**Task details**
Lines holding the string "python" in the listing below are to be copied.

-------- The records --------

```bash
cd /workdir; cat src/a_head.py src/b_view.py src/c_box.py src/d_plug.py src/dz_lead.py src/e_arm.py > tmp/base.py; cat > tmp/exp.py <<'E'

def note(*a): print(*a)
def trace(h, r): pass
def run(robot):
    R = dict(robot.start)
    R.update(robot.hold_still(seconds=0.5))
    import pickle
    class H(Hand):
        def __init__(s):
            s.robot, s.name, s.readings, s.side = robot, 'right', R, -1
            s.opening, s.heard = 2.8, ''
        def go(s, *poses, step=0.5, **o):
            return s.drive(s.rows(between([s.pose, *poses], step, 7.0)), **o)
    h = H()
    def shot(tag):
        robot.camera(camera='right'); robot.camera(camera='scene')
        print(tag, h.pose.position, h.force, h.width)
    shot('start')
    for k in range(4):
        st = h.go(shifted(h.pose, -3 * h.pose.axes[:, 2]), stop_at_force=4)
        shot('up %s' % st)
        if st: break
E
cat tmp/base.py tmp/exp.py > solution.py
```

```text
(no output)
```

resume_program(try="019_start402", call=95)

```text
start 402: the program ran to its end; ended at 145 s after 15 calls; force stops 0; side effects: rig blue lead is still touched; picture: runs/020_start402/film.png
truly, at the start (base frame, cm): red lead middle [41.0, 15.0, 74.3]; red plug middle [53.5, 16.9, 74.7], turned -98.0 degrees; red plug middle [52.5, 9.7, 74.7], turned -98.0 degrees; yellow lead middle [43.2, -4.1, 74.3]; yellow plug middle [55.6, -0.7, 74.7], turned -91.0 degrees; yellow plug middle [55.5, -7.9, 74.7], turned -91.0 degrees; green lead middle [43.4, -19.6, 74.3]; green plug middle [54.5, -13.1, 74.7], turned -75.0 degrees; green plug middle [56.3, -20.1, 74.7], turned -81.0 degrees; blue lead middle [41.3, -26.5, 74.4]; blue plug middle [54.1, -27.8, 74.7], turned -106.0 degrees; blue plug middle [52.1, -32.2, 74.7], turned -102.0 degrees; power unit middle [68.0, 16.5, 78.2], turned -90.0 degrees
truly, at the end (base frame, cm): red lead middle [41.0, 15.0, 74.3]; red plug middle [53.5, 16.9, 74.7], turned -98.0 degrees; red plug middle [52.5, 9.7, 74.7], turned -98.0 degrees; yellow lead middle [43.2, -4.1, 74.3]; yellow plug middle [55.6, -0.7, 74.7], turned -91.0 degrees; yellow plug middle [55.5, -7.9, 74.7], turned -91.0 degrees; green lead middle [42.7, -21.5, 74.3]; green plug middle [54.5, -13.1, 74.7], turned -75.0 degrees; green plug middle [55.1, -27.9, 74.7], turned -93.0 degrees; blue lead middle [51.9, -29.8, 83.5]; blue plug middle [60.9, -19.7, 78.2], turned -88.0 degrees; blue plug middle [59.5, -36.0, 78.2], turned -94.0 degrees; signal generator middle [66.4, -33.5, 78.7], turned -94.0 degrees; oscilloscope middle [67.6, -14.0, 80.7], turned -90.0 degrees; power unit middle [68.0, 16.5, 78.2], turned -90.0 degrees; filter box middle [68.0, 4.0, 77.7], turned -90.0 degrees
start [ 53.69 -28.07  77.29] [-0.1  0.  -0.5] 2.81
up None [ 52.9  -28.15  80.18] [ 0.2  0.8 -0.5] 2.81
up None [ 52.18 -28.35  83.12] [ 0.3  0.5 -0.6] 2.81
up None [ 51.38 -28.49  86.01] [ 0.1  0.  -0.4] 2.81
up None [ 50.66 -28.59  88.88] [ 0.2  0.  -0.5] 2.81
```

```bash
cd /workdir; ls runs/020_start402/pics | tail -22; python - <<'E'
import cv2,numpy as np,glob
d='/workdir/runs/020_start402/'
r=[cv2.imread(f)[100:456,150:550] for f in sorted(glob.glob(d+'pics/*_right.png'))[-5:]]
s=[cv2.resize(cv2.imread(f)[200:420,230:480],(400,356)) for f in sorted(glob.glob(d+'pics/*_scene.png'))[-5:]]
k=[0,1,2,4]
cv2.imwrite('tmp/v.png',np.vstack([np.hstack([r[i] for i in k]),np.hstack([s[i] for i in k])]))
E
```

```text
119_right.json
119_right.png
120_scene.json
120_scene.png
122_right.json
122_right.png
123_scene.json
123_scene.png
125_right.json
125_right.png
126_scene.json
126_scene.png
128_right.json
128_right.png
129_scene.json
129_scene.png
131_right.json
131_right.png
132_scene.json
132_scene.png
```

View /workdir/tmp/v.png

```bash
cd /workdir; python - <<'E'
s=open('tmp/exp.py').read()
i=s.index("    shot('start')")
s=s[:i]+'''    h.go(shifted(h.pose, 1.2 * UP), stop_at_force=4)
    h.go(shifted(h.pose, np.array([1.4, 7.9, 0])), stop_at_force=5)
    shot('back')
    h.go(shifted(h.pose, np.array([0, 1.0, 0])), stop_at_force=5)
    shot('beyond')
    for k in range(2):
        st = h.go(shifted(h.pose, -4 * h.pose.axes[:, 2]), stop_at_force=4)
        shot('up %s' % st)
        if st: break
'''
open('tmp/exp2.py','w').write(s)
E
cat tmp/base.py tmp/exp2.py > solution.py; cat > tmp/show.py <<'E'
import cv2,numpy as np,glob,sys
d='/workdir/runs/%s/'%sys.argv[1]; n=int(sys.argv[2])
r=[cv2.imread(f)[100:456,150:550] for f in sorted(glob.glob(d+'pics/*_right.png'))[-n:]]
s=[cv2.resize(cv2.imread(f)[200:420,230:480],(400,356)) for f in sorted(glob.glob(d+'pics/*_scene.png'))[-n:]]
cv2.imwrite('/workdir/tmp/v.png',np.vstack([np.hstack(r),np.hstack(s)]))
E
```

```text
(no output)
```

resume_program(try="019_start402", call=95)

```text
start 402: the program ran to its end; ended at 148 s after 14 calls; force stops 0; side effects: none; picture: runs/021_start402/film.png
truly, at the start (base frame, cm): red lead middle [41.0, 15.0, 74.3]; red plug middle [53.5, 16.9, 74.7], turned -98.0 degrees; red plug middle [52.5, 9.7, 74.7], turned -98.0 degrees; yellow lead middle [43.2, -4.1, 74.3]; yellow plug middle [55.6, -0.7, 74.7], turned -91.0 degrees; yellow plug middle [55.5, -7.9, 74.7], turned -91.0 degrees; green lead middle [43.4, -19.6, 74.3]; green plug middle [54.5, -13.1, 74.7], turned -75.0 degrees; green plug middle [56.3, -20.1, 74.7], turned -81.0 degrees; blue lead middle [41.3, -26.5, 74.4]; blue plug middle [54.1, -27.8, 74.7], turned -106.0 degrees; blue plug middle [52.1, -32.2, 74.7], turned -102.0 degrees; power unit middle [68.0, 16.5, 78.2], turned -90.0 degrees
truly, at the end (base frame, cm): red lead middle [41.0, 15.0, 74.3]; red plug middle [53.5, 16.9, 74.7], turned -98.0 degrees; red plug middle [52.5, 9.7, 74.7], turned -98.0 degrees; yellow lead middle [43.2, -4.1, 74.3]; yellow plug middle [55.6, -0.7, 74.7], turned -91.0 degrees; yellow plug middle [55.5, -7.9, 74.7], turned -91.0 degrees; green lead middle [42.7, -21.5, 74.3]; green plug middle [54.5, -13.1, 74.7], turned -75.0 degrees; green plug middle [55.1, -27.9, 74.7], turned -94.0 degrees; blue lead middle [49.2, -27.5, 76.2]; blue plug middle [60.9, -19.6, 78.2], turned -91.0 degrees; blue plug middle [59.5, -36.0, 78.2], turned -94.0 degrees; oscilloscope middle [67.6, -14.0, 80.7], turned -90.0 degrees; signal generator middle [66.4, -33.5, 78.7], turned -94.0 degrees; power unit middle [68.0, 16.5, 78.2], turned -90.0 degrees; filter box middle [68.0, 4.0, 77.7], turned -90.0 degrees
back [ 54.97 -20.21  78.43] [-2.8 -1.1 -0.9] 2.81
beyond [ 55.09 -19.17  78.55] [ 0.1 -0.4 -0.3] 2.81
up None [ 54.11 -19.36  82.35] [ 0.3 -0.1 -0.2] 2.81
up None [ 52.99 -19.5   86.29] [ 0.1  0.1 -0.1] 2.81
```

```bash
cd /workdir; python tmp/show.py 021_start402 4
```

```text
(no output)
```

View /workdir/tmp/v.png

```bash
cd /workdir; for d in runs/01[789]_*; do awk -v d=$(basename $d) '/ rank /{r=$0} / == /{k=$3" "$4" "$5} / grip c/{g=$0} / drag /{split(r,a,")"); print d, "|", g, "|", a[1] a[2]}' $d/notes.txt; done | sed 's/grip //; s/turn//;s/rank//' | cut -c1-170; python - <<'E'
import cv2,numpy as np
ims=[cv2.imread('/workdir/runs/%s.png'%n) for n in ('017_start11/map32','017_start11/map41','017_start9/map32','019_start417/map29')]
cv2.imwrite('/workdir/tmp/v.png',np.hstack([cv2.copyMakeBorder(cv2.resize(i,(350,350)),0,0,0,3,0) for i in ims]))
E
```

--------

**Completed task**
cd /workdir; ls runs/020_start402/pics | tail -22; python - <<'E'
cd /workdir; python - <<'E'
cd /workdir; python tmp/show.py 021_start402 4
cd /workdir; for d in runs/01[789]_*; do awk -v d=$(basename $d) '/ rank /{r=$0} / == /{k=$3" "$4" "$5} / grip c/{g=$0} / drag /{split(r,a,")"); print d, "|", g, "|", a[1] a[2]}' $d/notes.txt; done | sed 's/grip //; s/turn//;s/rank//' | cut -c1-170; python - <<'E'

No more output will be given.